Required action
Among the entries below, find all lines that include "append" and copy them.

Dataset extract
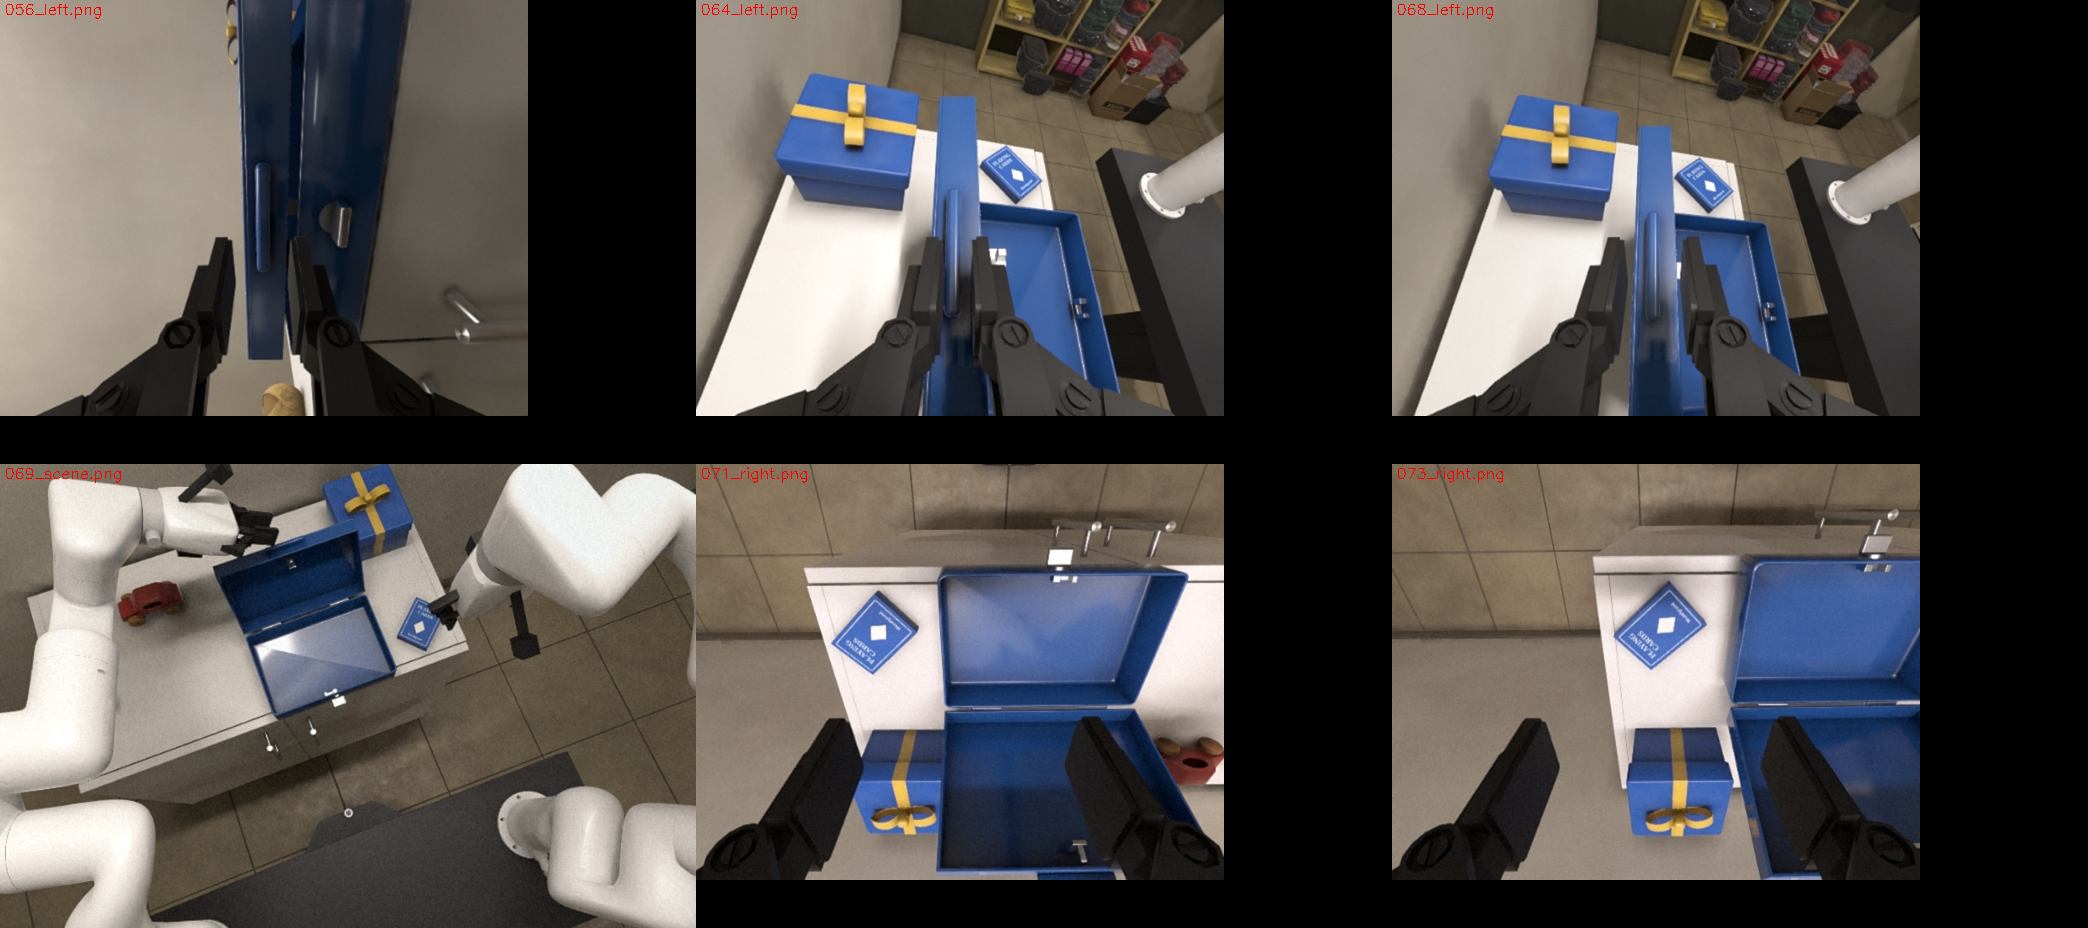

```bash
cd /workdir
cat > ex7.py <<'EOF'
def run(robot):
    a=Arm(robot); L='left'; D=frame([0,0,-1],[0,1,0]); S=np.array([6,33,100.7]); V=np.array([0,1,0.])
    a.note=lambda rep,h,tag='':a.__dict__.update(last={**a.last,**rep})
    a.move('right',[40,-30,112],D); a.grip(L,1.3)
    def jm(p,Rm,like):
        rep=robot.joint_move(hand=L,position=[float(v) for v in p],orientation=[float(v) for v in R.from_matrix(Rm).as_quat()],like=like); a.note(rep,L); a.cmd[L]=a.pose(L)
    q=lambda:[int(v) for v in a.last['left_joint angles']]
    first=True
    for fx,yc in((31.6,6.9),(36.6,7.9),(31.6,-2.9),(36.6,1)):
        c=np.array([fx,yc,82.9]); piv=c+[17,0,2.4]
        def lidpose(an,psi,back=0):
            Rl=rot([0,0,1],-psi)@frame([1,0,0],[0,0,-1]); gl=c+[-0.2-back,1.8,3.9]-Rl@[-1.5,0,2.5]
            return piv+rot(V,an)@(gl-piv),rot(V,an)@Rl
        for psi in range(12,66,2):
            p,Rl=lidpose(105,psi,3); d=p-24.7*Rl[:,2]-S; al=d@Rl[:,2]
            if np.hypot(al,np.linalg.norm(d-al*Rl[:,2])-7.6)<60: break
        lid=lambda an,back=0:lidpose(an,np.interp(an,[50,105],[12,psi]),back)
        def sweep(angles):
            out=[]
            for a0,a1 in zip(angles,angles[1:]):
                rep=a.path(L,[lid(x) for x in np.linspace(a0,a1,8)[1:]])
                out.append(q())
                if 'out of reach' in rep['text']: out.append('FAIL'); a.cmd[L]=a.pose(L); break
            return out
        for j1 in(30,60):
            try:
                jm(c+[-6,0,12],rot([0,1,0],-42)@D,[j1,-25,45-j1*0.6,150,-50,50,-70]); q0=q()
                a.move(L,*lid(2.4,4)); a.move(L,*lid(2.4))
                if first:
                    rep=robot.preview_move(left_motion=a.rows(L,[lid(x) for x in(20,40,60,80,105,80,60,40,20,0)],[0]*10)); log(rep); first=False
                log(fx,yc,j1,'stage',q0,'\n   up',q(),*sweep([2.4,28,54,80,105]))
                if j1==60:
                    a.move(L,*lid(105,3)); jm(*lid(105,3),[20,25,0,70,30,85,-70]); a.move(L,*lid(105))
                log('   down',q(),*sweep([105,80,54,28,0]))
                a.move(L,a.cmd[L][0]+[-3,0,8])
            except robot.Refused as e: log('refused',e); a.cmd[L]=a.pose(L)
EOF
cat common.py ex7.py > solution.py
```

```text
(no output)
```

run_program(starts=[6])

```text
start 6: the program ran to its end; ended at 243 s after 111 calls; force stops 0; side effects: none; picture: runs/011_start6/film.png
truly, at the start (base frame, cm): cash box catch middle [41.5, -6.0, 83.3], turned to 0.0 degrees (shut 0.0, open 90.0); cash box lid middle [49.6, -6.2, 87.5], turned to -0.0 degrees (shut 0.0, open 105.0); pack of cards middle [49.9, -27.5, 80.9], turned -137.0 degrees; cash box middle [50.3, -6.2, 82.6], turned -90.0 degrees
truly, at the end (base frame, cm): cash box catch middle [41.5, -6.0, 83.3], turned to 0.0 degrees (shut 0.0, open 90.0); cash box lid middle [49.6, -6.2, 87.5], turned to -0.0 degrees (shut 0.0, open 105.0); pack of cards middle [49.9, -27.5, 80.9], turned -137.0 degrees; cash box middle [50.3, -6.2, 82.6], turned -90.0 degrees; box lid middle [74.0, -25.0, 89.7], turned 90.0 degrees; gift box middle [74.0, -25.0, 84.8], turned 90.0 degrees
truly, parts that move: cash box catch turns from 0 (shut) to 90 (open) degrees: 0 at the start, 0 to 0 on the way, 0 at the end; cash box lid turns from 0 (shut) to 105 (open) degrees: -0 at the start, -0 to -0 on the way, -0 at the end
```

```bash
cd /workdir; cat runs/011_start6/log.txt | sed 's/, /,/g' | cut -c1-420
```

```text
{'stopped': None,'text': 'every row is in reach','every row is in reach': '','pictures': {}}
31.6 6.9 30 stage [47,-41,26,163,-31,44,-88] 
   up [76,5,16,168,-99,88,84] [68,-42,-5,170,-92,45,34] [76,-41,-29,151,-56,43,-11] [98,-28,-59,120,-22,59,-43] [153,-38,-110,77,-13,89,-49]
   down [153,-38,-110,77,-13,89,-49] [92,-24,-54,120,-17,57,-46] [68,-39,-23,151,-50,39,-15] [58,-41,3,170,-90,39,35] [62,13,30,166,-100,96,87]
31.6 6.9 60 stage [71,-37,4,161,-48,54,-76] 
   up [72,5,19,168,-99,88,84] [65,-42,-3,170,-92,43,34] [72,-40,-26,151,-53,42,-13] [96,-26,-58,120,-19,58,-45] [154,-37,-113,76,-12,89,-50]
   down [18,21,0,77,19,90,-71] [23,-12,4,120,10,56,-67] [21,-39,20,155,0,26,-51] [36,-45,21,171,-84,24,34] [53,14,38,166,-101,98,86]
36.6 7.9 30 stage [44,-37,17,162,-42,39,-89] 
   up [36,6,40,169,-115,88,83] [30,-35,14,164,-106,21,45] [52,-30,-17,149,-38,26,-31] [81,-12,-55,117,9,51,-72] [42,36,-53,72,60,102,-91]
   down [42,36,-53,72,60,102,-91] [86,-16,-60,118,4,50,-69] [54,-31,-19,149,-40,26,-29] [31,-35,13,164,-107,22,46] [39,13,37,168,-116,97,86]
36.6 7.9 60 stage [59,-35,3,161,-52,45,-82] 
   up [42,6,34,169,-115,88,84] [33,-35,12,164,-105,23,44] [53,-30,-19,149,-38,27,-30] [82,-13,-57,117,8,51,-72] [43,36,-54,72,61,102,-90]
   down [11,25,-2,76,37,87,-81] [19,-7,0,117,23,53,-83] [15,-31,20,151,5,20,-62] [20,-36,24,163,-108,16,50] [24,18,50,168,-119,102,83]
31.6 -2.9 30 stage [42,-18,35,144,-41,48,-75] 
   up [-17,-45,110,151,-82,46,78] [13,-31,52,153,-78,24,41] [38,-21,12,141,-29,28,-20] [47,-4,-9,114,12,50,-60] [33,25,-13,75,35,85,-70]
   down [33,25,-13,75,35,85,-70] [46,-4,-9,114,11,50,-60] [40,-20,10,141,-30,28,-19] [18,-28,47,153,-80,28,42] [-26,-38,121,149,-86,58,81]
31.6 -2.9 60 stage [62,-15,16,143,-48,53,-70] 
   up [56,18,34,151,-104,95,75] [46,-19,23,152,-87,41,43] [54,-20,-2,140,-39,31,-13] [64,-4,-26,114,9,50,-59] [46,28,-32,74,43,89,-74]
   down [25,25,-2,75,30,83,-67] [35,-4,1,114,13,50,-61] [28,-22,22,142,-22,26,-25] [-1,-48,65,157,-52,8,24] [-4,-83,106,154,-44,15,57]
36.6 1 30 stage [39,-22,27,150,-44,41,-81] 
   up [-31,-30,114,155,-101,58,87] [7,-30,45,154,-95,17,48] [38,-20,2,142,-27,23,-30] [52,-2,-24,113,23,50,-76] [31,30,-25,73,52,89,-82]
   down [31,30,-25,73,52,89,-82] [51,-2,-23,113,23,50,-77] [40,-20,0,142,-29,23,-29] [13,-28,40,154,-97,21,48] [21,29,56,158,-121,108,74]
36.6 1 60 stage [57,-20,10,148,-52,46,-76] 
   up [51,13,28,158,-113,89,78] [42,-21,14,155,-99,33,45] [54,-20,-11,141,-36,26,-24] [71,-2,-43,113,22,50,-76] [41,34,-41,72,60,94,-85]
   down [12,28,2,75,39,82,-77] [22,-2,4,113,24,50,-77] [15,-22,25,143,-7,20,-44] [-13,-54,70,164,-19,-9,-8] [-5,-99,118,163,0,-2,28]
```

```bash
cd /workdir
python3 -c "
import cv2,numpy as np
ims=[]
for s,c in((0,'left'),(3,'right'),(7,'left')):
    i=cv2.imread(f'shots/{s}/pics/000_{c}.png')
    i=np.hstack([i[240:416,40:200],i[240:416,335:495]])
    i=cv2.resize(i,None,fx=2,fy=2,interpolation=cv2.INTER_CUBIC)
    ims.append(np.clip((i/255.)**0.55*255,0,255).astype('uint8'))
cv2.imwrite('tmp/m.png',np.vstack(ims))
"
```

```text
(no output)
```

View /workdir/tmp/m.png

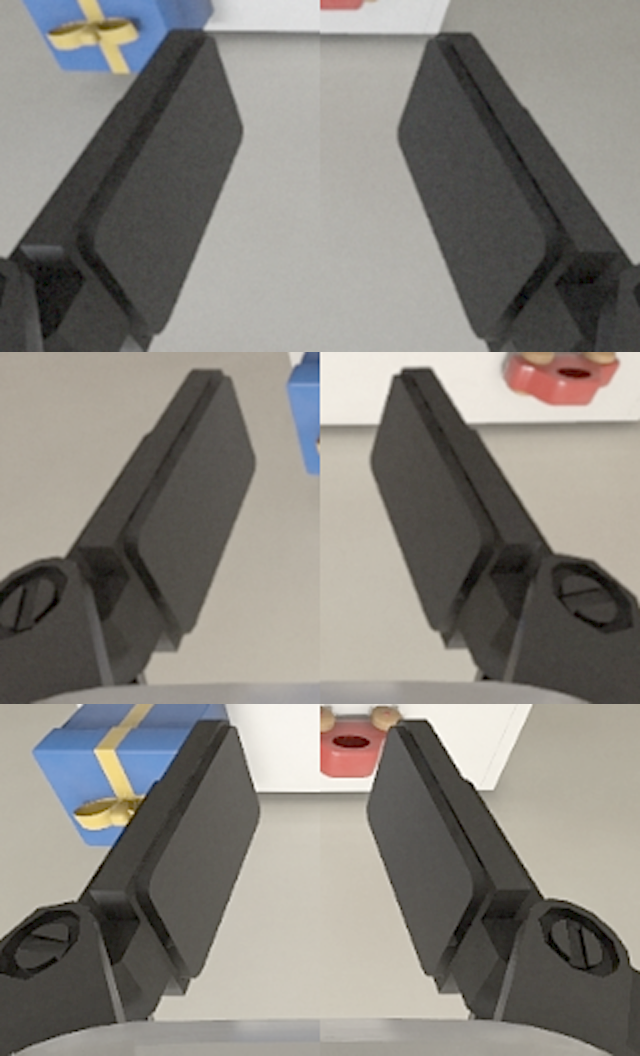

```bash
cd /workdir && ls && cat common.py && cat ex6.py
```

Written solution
                out.append(q())
                if 'out of reach' in rep['text']: out.append('FAIL'); a.cmd[L]=a.pose(L); break
    ims.append(np.clip((i/255.)**0.55*255,0,255).astype('uint8'))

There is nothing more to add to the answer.